Doctor came in to inform me of my elevated WBC (white blood cell) count and yes, in fact, blood in my urine. I ended up being diagnosed with a minor bladder infection, causing the blood in my urine. Preggo-friendly antibiotics would do the trick to clear it up. After a check of my cervix- nothing showed to be wrong with the babies. Last thing to do was to check the fetal heart tones. Good- Even if you are telling me that they are fine, I still needed to hear them.
The nurse hooked up the monitor and attempted to listen. Baby girls were wiggle worms (as usual)- kept moving. As she was just getting the count for baby girl on the right she moved.
I felt that! She moved and I felt it!! I started crying- of course. (I’m just about to cry right now as I’m thinking back to it.) Hearing both girls satisfied my nerves and I was able to sleep for the last hour we were there. Finally, around 2:30am I signed the discharge papers and left for home.
Long, emotional night for us. I’m still recovering from that late night, actually.
Since that night I have had no more signs of blood at all- all is well in this body! But, I have taken to heart the fact that I need to slow down. Saturday was a really busy day for me- carrying all the groceries in by myself, running around all day with my sweet girlfriend-with little time to rest and recoup. This pregnancy is slowing me down, and I need to listen to my body.
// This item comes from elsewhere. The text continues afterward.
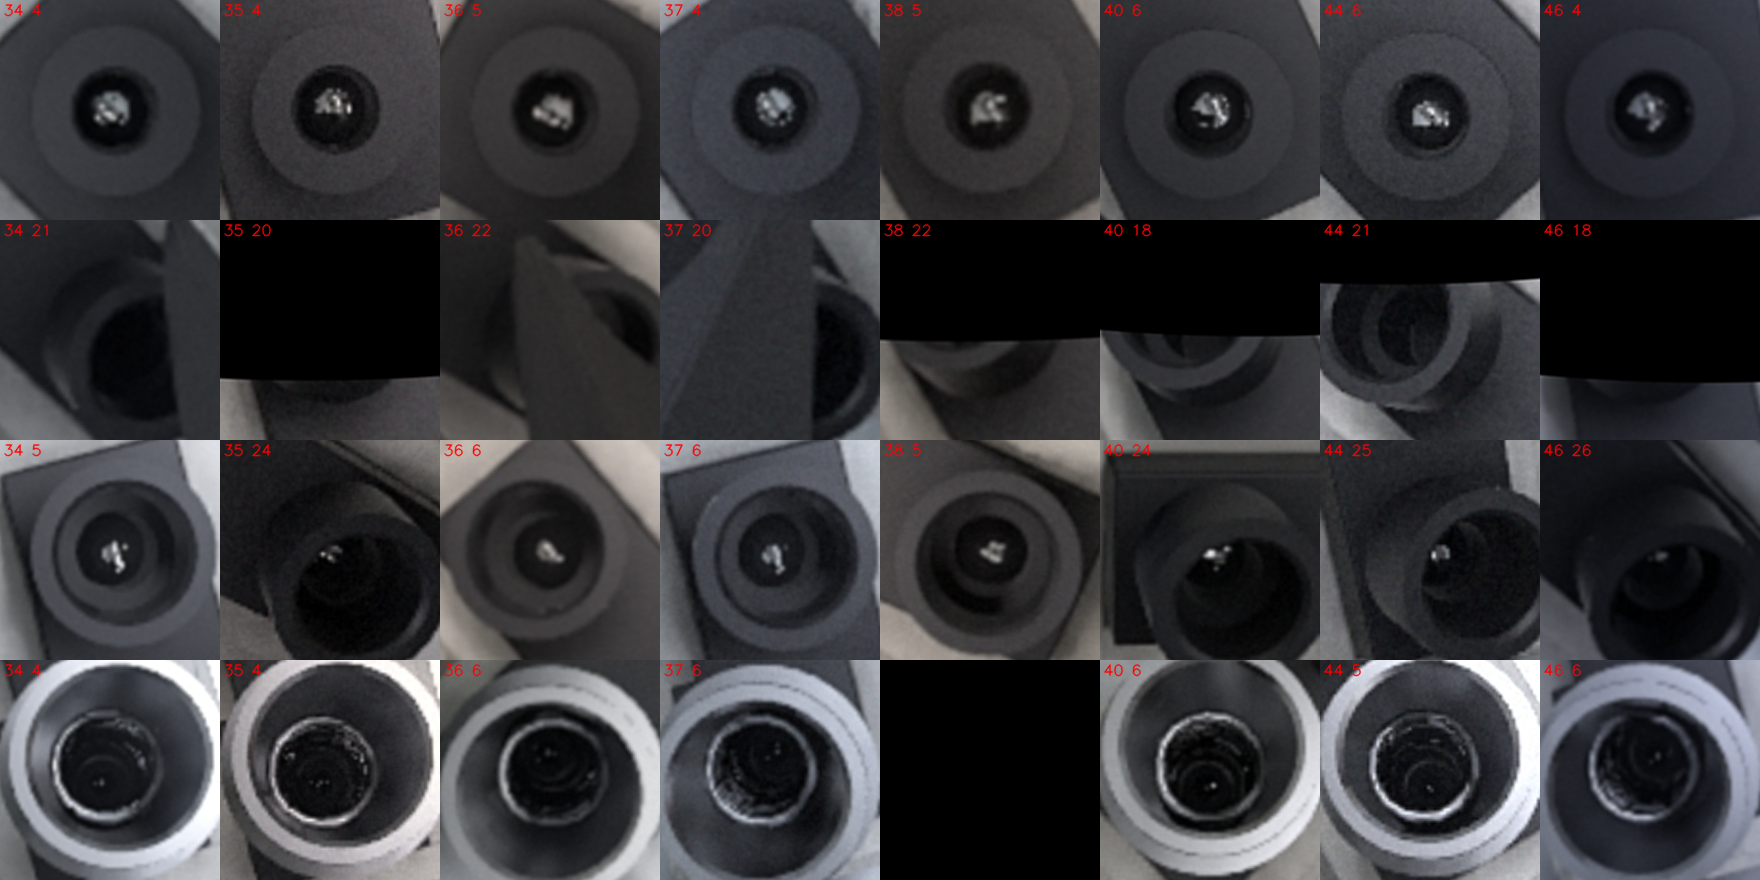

I had no idea anything was wrong, but if I would have taken the time to listen to my body I probably would have observed the classic signs and symptoms (I’ll spare you here..) of an infection.
It is funny- I spend my entire day attempting to convince my clients that they need to take better care of themselves, and here I am spending 5+ hours in the emergency room on a Saturday night.
I should probably take my own advice.
July 24, 2012
So glad you are okay. It is definitely hard to slow down when you are use to always going. Had some scares with my pregnancies too. Not fun =( Praying for the health of you and your sweet baby girls!
Amber, I started crying as I read your post, remembering when I started bleeding at 29 weeks and went into labor and thinking that was what happened to you. Praise God, this was just a bladder infection. Bed rest is no joke – it REALLY helps the babies, so PLEASE take it easy until you officially start yours. Things that you normally do, that might not seem THAT strenuous, even walking around a lot, can be stressful on the babies. BIG hug from up in MD.
I'm very glad you and your little girls are O.K.! I hope you will relax a little bit 🙂
I'm so glad everything is OK with you and the girls. It's hard to slow down….but definitely take your own advice! 🙂 Congrats on the new house too….very exciting!!!
Glad everything is ok!!! And thank goodness Jordan was able to go with you to the ER.
Not sure if I ever told you, but I had spotting on at least 5 different occasions with Eli and once already with baby #2. VERY scary. I remember that heart stopping fear the first(and second and third) time it happened, and of course thinking the worst.
Call me anytime girly, and take it easy!!!
Omg that had to be so scary!!! I'm also a firefighter wife and I hear ya! Most of the time you don't need them but the second they are in shift eveything that can go wrong goes wrong!!! I'm glad you and the babes are okay!